As described above, the delay optimizing method of the present invention sets the application target block and the application rule so as to maximize the evaluation value calculated from a plurality of evaluation items including the delay improvement degree and the cost factor. Providing the application rule selecting means for selecting has an effect that the delay optimization can be executed without unnecessarily increasing cost factors such as an increase in chip area.

[Brief description of drawings]

FIG. 1 is a block diagram showing an embodiment of a delay optimization method of the present invention.

FIG. 2 is a block diagram showing a configuration of an application rule selection unit in FIG.

FIG. 3 is a block diagram showing an example of a conventional delay optimization method.

FIG. 4 is a block diagram showing a configuration of a critical block extraction unit in FIG.

FIG. 5 is a diagram showing an example of an error path of an optimization target circuit.

FIG. 6 is a diagram showing an example of delay optimization for the optimization target block of FIG. 5;

[Explanation of symbols]

 DESCRIPTION OF SYMBOLS 1 constraint condition setting part 2 circuit division part 3,26 delay analysis part 4 end condition determination part 5 applicable rule selection part 6A-6B rule execution part 21 circuit specification 22 synthesis rule base 23 logic circuit synthesis part 24 netlist 25 synthesis rule list 27 Error Path List 28 Critical Block Extraction Unit 29 Critical Block 31 Block Path Extraction Unit 32 Maximum Stage Block Search Unit 51A to 51N Rule Evaluation Unit 52 Selection Unit

Claims (2)

[Claims] 1. Realization of the logical function specification included in a logic synthesis system that synthesizes the logic circuit according to a synthesis rule by inputting a logic function specification of a digital logic circuit given in a hardware description or a functional block diagram.
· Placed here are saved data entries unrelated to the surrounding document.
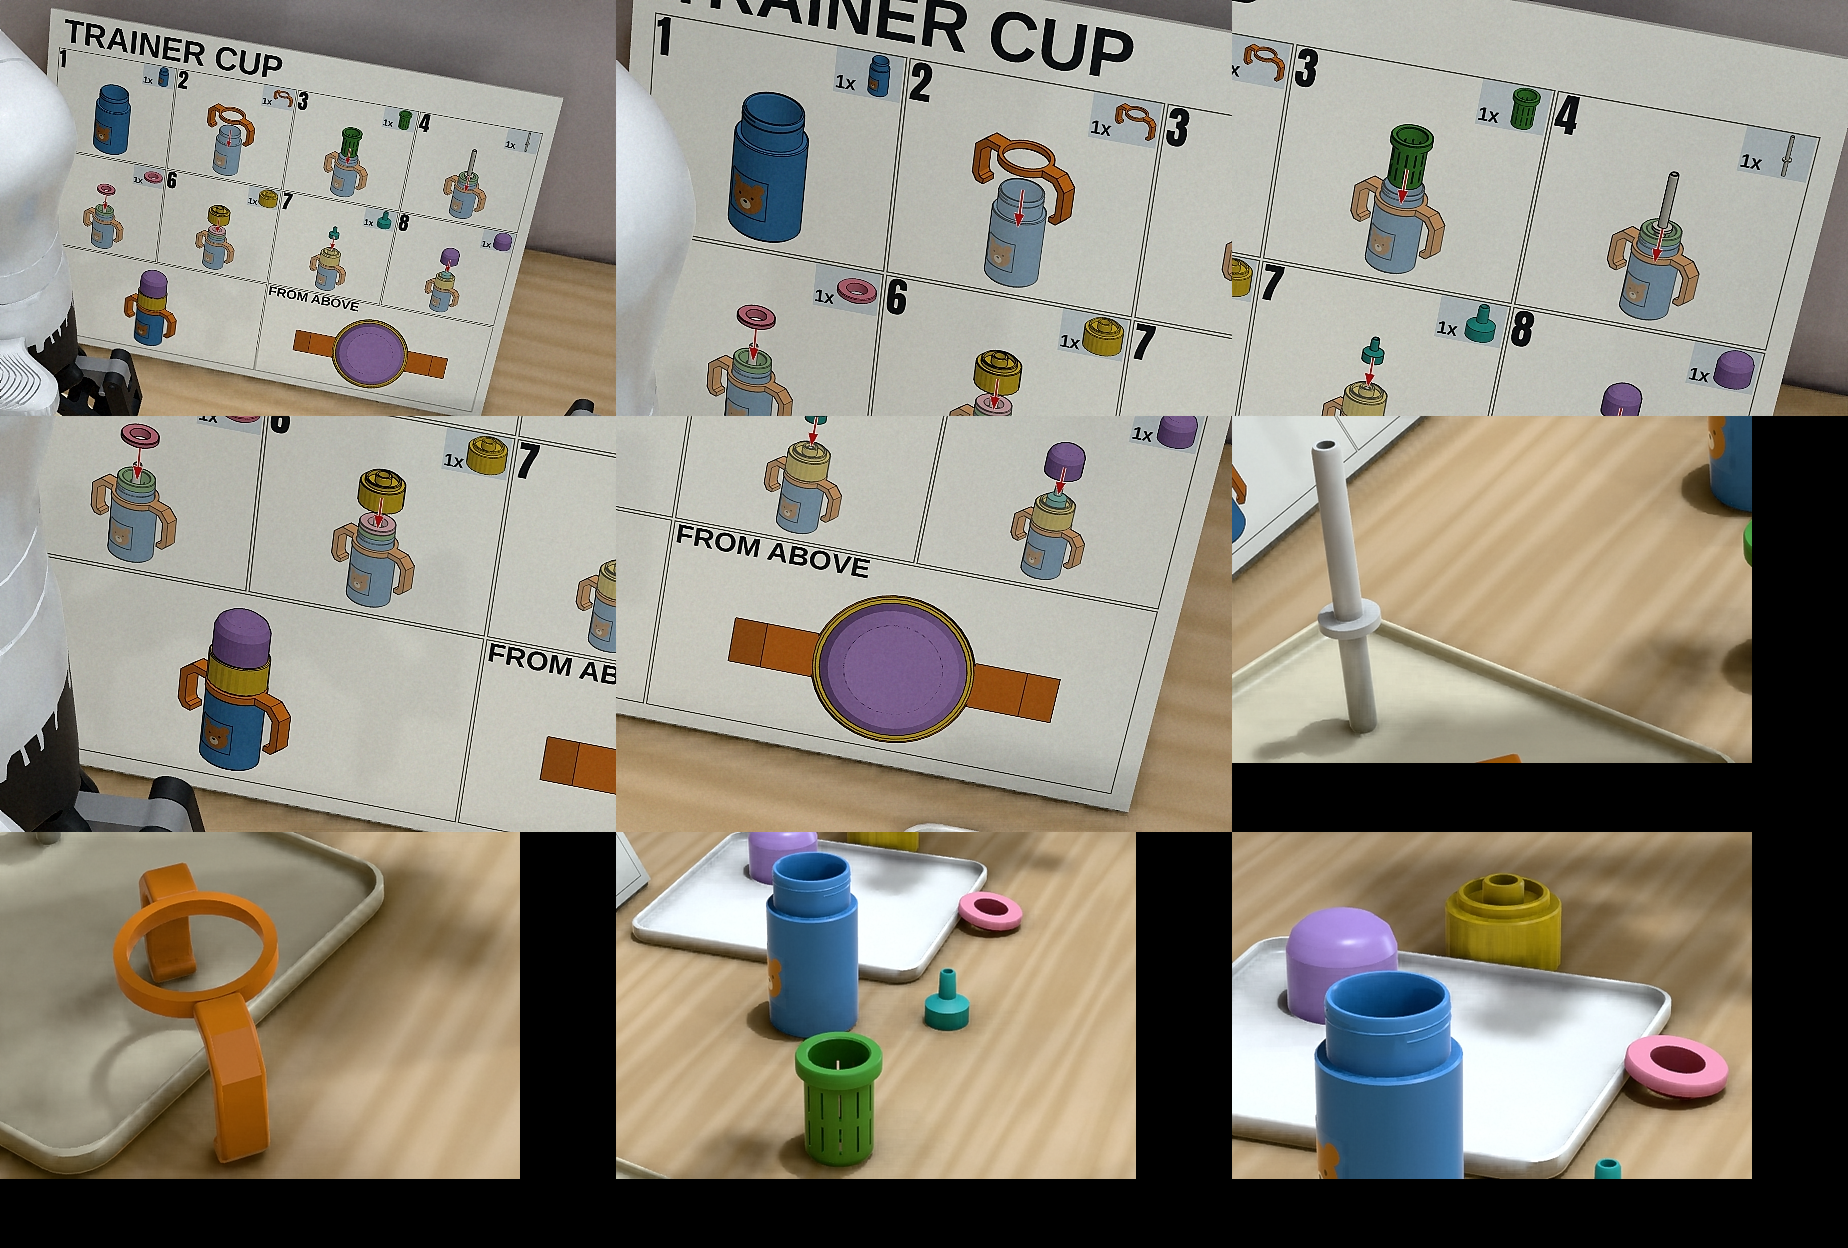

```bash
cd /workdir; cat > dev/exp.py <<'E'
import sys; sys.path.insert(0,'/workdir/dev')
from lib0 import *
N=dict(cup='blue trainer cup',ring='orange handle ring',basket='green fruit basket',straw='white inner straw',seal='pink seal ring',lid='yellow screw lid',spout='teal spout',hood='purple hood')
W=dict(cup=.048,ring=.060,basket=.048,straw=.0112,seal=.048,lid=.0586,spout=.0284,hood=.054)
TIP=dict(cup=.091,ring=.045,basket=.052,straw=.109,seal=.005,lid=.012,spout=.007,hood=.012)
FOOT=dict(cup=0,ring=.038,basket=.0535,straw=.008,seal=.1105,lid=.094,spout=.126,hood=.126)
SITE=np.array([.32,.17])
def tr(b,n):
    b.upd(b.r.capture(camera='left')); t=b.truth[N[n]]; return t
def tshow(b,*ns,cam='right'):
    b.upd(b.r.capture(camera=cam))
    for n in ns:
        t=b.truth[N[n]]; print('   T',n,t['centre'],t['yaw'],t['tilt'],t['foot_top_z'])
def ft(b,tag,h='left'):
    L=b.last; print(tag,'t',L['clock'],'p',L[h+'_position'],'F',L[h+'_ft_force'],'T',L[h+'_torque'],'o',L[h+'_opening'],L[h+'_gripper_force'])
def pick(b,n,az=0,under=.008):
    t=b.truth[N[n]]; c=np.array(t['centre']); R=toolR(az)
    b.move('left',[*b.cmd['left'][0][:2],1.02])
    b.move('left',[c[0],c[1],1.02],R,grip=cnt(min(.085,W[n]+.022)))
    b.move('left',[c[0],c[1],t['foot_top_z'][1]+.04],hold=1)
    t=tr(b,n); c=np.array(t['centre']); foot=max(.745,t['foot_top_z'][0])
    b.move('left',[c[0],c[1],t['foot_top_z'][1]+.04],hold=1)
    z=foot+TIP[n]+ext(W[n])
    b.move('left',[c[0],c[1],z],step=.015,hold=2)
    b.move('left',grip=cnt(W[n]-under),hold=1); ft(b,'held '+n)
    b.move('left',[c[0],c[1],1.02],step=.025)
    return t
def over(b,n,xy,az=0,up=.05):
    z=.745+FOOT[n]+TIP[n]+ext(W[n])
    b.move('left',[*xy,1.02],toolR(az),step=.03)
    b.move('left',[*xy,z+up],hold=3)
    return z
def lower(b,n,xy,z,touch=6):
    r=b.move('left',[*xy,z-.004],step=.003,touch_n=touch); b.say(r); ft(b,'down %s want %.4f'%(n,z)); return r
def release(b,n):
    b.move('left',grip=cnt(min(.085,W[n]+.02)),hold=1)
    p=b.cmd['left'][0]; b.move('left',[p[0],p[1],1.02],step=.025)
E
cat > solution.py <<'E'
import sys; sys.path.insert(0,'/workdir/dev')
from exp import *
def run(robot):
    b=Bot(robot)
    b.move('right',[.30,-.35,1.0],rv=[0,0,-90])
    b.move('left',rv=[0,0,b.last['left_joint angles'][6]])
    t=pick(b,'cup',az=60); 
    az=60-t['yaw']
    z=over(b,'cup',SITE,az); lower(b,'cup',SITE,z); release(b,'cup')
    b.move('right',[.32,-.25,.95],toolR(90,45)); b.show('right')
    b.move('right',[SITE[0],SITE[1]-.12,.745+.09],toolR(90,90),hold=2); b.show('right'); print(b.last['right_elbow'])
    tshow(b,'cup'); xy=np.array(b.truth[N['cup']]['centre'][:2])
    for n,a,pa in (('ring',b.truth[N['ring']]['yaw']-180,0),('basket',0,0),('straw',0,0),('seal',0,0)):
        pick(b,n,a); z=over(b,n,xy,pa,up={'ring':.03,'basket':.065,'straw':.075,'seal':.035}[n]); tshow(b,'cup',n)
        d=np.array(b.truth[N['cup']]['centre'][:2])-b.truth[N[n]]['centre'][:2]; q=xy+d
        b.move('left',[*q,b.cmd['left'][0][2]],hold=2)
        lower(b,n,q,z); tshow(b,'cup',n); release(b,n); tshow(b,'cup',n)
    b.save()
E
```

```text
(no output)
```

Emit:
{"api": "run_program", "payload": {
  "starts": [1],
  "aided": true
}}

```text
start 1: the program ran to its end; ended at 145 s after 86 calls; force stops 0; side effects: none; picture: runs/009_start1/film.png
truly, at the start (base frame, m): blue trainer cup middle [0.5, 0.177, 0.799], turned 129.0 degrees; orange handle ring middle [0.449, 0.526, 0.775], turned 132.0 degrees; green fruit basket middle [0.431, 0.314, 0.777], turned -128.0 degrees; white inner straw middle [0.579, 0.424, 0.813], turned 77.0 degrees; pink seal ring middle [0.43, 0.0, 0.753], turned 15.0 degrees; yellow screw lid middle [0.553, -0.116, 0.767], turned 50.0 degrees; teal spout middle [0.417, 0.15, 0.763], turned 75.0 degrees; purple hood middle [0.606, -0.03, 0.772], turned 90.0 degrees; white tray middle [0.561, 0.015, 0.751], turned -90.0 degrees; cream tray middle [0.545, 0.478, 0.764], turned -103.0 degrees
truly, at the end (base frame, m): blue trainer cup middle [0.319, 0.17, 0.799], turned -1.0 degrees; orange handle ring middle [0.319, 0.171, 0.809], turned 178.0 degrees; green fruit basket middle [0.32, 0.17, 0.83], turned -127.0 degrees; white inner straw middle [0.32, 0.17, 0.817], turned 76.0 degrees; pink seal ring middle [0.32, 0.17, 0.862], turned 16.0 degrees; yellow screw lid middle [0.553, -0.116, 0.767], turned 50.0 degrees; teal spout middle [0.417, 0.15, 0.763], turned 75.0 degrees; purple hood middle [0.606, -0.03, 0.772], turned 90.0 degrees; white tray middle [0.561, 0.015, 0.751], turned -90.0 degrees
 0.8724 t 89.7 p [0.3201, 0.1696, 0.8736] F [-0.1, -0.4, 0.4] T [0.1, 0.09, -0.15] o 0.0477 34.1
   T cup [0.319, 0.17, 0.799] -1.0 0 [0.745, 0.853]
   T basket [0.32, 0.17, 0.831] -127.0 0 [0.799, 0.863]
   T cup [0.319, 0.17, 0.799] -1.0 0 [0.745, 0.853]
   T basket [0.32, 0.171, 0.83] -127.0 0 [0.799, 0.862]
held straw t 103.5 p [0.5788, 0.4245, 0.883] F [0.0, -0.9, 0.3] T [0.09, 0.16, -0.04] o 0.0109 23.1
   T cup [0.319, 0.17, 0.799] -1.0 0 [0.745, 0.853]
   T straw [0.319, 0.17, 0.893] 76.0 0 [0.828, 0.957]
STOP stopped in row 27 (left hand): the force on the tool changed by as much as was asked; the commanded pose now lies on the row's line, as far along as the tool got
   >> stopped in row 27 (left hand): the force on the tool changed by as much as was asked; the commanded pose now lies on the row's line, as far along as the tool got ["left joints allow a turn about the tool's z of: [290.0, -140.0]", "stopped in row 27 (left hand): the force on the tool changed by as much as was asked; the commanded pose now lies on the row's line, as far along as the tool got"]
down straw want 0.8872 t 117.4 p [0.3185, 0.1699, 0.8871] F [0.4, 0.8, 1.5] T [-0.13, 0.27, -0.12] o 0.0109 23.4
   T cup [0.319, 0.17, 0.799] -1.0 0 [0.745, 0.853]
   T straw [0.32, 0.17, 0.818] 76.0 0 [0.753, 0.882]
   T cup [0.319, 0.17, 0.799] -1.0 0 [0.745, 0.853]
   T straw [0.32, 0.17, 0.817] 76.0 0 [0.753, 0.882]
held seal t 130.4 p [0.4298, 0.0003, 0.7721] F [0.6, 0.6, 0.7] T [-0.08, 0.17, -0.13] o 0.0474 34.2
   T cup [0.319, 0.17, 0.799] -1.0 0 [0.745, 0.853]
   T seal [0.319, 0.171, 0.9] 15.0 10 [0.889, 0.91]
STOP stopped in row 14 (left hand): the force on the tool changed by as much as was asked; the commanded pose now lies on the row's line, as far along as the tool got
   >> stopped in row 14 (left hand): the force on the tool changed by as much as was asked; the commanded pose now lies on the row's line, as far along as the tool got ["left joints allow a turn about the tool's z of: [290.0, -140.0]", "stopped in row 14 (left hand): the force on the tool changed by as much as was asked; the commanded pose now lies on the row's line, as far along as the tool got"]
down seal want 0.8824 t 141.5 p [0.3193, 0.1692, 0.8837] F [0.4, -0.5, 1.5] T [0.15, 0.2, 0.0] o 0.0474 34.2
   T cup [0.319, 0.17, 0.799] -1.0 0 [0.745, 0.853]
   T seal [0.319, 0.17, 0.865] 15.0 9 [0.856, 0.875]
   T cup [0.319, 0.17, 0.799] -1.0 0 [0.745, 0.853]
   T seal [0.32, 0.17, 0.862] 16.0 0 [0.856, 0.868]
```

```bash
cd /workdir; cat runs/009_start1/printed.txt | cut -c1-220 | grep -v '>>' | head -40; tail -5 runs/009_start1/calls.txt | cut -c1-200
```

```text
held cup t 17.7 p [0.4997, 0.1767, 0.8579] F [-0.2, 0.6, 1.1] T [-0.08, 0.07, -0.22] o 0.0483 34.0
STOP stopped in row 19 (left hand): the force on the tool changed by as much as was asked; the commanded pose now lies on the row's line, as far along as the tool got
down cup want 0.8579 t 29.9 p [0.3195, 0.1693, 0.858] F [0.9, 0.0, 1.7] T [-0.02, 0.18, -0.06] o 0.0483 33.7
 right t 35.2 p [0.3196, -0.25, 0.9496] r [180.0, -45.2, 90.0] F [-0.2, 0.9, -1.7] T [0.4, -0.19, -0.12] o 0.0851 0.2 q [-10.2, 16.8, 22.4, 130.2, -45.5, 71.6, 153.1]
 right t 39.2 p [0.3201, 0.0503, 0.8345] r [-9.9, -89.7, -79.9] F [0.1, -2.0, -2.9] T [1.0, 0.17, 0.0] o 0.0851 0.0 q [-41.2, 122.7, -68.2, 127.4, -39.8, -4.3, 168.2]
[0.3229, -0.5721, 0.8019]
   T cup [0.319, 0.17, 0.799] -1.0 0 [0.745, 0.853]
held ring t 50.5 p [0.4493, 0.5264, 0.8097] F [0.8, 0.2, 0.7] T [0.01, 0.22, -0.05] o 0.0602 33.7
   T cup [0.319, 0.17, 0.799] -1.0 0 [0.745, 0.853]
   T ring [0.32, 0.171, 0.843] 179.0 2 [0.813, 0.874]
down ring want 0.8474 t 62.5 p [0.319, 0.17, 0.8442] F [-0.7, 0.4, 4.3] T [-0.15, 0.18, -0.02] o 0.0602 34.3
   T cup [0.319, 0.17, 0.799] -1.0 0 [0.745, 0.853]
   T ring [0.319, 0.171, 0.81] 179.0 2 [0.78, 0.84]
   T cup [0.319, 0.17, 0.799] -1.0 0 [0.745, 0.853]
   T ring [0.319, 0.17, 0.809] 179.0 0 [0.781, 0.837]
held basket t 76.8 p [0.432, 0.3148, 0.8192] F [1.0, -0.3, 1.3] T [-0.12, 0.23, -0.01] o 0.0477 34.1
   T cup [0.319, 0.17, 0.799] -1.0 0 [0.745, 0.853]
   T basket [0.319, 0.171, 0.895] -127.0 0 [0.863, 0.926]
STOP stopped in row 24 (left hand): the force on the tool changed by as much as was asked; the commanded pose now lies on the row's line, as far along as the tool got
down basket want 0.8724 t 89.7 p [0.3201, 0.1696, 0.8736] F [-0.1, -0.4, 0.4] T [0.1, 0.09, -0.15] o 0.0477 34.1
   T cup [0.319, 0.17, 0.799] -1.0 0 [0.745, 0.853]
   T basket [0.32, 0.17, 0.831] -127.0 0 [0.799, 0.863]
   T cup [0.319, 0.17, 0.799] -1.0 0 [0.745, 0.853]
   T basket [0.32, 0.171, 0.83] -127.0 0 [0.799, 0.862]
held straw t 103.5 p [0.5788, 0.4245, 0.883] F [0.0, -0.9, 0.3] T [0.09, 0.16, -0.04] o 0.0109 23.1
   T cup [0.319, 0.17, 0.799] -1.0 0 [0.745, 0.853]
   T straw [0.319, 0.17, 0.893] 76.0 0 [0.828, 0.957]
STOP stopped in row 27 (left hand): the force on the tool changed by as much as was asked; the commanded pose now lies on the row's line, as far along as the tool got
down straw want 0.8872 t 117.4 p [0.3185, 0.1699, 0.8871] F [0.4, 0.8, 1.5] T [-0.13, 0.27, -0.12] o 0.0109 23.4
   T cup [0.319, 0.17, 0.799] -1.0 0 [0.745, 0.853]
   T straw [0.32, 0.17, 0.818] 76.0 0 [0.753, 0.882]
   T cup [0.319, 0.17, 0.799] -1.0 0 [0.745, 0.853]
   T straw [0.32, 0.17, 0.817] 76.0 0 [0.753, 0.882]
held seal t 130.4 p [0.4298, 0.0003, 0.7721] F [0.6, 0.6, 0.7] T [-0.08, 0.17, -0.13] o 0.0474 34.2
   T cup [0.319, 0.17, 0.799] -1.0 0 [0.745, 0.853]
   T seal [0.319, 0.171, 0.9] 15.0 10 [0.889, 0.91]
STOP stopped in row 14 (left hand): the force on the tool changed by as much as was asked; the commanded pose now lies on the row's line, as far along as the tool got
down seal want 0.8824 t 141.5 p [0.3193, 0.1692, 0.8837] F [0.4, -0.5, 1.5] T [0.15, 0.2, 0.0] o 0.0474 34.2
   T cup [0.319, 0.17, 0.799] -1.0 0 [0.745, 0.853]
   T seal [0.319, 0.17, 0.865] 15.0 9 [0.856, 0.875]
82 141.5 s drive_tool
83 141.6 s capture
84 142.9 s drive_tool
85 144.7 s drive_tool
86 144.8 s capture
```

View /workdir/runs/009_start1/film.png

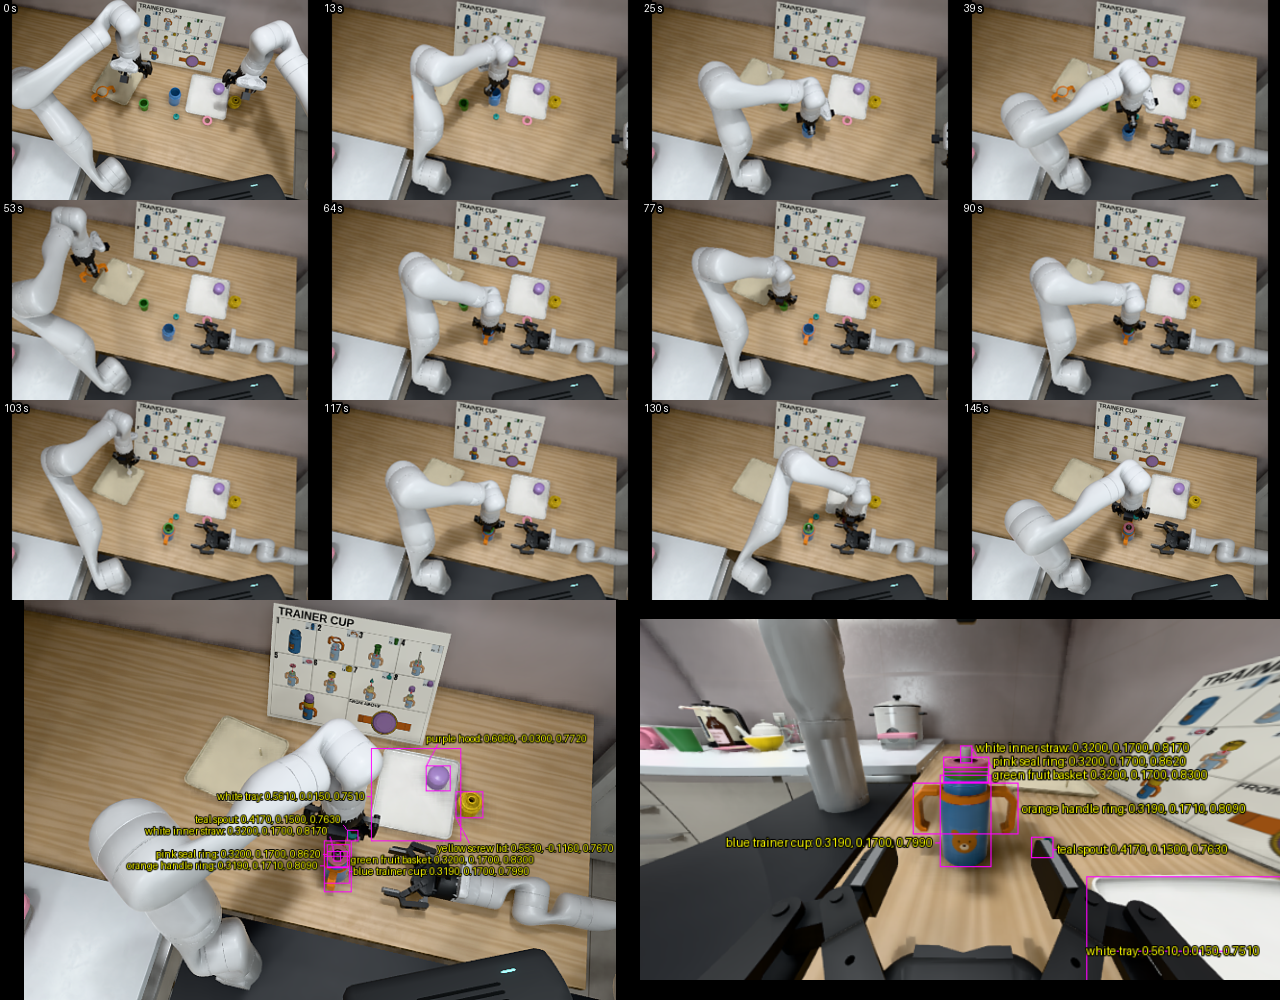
In the delay optimization method for performing the delay optimization process to minimize the propagation delay time of the logic circuit, the constraint condition of the delay time based on the arrival time of the input signal, the required output time of the output signal, and the clock waveform is Constraint condition setting means for setting, circuit dividing means for dividing the optimization target circuit into a plurality of blocks which are unit circuits of the delay optimization processing, delay analysis means for executing delay analysis for each block, and the delay An end condition determining means for determining whether or not the analysis result satisfies the constraint condition, and a predetermined multiple factor including a delay improvement degree and a cost factor. An application rule selecting means for selecting an application rule to be applied to each of the blocks from among a plurality of optimization rules so as to maximize the evaluation value calculated from the evaluation items of A delay optimizing method comprising: a plurality of rule executing means for respectively executing an optimizing process. 2. The same number of rule evaluation units as the plurality of units that respectively evaluate the delay improvement degree and the cost factor when the application rule selection unit applies each corresponding to each of the plurality of application rules, The delay optimizing method according to claim 1, further comprising a selecting unit that selects the applicable rule based on the evaluation results of the same number of rule evaluation units.